5. Understanding Vaccine Immunogenicity in Populations Most at Risk for HCV

The ChAd3/MVA-NSmut HCV vaccine elicited robust polyfunctional HCV-specific T cell responses in early phase I immunogenicity trials, making its lack of protection from chronic infection in the phase I/II efficacy trial puzzling. As discussed in the preceding sections, a successful HCV vaccine will likely need to better address viral diversity and potentially incorporate humoral responses to envelope glycoproteins. Another consideration is that the quality of T cell responses in phase II vaccinees may not have matched the robust responses found in earlier immunogenicity trials. Indeed, the cursory data on immune responses provided with the phase II study suggests that this is the case. Whereas 100% of phase I participants had IFN-γ ELISpot responses to ≥4 of 6 HCV peptide pools spanning HCV proteins NS3-NS5 [53], only 78% of phase II participants had a measurable response to any peptide pool [48]. Similarly, the combined magnitude of peak HCV-specific IFN-γ responses after the 2nd dose of vaccine was substantially lower in the phase II trial (median 428 spot-forming cells per million PBMC in phase II trial versus 2355 in the phase I study).

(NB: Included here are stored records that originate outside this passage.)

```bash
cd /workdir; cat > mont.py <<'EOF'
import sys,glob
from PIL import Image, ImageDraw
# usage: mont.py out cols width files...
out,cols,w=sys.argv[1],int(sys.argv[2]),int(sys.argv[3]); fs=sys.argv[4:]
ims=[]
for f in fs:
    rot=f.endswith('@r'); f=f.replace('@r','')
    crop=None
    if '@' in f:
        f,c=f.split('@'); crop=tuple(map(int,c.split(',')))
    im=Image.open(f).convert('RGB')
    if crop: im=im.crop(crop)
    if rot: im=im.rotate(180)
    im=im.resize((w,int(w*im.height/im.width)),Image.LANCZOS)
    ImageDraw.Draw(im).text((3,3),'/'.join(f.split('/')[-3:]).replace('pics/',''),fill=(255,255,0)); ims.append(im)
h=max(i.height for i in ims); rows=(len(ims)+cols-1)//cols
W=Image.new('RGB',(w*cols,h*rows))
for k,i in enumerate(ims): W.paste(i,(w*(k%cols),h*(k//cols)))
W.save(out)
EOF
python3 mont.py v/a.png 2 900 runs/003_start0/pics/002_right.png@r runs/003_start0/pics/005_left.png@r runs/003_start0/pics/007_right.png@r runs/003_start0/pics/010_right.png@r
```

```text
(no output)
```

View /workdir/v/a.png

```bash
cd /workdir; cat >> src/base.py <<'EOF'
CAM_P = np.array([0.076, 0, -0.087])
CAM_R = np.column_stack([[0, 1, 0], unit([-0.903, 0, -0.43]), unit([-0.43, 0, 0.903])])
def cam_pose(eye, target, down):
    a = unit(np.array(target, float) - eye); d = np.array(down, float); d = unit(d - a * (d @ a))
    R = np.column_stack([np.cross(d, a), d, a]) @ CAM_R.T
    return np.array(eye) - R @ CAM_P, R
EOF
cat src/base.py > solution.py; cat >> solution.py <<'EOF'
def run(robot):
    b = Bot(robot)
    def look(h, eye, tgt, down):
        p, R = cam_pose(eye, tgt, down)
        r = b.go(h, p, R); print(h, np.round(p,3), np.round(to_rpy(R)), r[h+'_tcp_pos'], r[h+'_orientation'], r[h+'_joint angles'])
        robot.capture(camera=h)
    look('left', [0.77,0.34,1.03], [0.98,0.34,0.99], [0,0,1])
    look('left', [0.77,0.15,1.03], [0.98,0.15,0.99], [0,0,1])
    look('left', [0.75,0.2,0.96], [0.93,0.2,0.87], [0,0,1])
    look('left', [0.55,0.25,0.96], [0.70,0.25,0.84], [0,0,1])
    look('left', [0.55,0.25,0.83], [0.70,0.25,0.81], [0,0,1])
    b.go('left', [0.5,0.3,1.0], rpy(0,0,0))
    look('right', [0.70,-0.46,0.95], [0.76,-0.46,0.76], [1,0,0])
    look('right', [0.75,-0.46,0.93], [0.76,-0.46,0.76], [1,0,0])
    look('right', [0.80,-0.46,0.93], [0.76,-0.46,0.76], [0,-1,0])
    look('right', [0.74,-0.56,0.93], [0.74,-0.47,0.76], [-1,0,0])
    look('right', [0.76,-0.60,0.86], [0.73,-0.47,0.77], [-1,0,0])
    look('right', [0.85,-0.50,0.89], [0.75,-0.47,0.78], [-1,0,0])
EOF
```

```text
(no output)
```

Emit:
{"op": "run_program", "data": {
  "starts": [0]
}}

Reasons for the discrepant immunogenicity results are not yet known, but study population differences may have contributed, particularly with regard to injection drug use [48]. The phase II clinical trial specifically enrolled participants with a known recent history of injection drug use, while earlier phase I immunogenicity studies had excluded individuals with suspected or known injection drug use [53]. The phase II trial established the feasibility of working with PWID in a vaccine clinical trial, an important accomplishment for future HCV vaccine efficacy studies. However, it is possible that injection drug use may have adversely affected immune responses to the HCV vaccine, through mechanisms such as immunosuppressive effects of opioids or damping effects of repeated subinfectious exposure to HCV prior to vaccination, as discussed below. Fully appreciating and accounting for the immune effects of injection drug use will be important for future vaccine trials, particularly those in which PWID are a key high-risk group who could significantly benefit from prophylactic vaccines.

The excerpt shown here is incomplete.